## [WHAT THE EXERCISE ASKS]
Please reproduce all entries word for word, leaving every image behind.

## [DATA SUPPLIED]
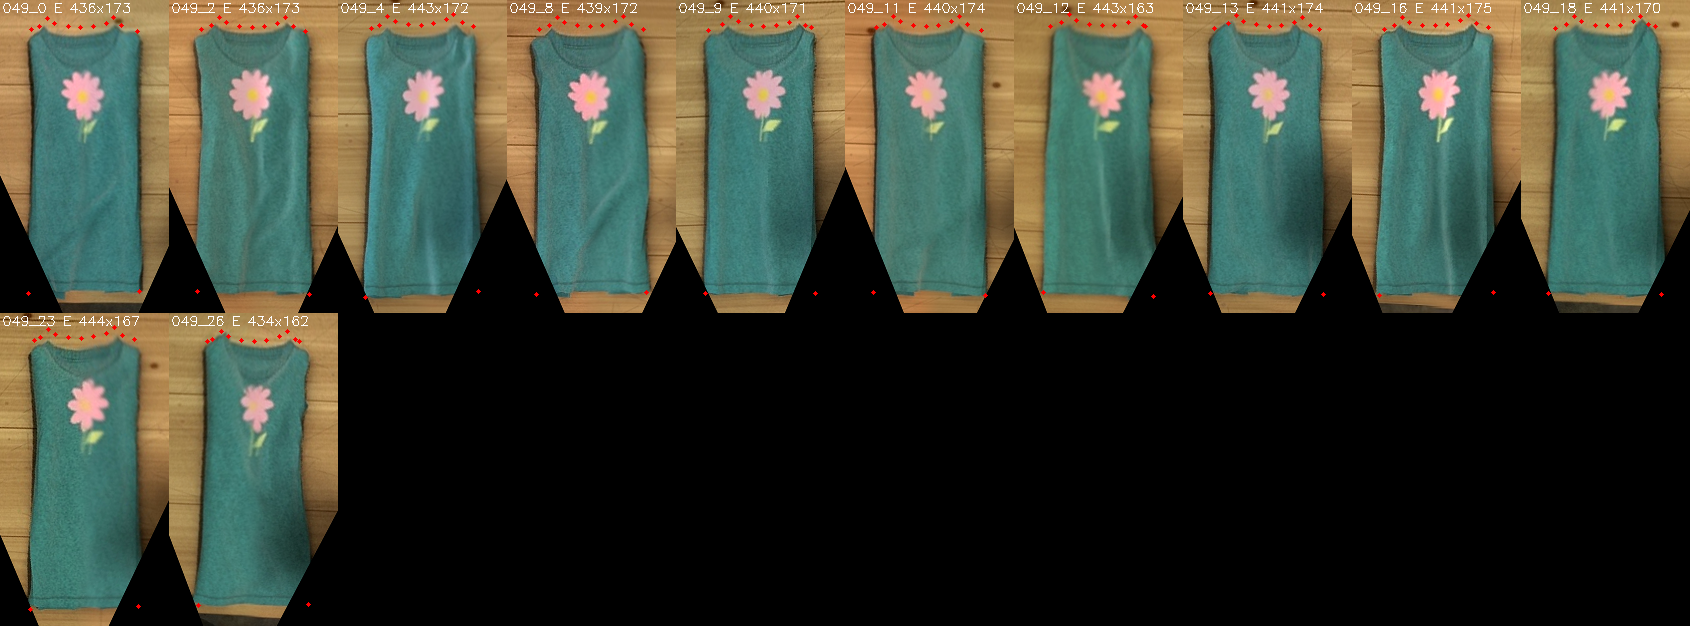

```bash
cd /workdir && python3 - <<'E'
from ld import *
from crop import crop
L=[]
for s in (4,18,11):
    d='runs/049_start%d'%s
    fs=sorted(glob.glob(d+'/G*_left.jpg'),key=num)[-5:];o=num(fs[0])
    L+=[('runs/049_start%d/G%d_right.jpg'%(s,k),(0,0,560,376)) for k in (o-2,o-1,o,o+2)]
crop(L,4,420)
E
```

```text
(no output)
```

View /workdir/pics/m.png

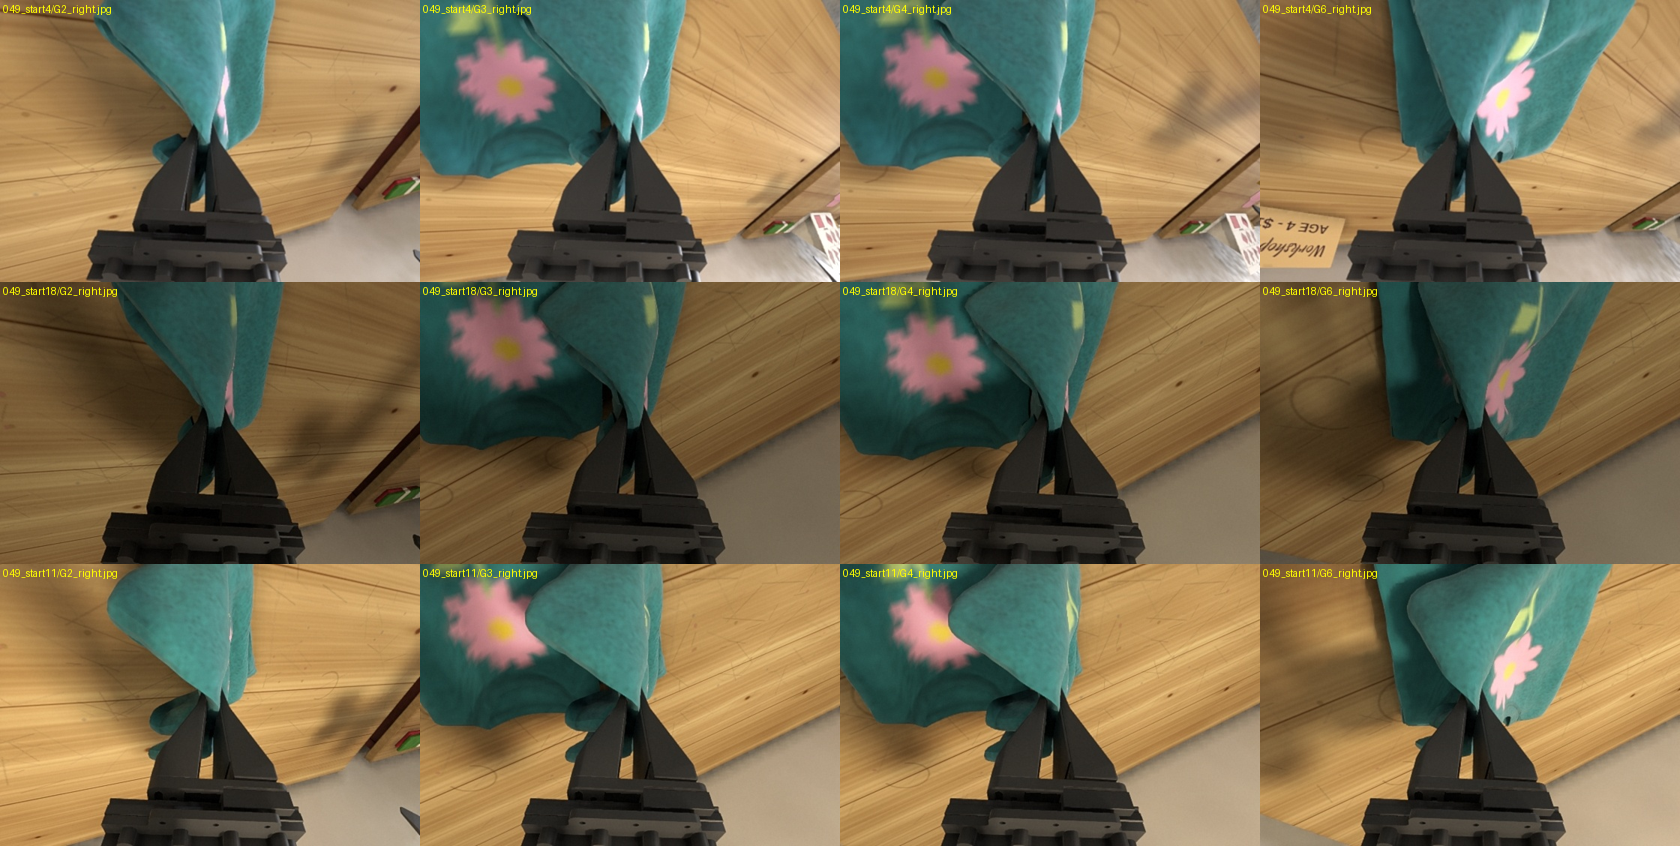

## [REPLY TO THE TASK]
```bash
cd /workdir && python3 - <<'E'
from ld import *
from crop import crop
L=[]
for s in (4,18,11):
    d='runs/049_start%d'%s
    fs=sorted(glob.glob(d+'/G*_left.jpg'),key=num)[-5:];o=num(fs[0])
    L+=[('runs/049_start%d/G%d_right.jpg'%(s,k),(0,0,560,376)) for k in (o-2,o-1,o,o+2)]
crop(L,4,420)
E
```

```text
(no output)
```

View /workdir/pics/m.png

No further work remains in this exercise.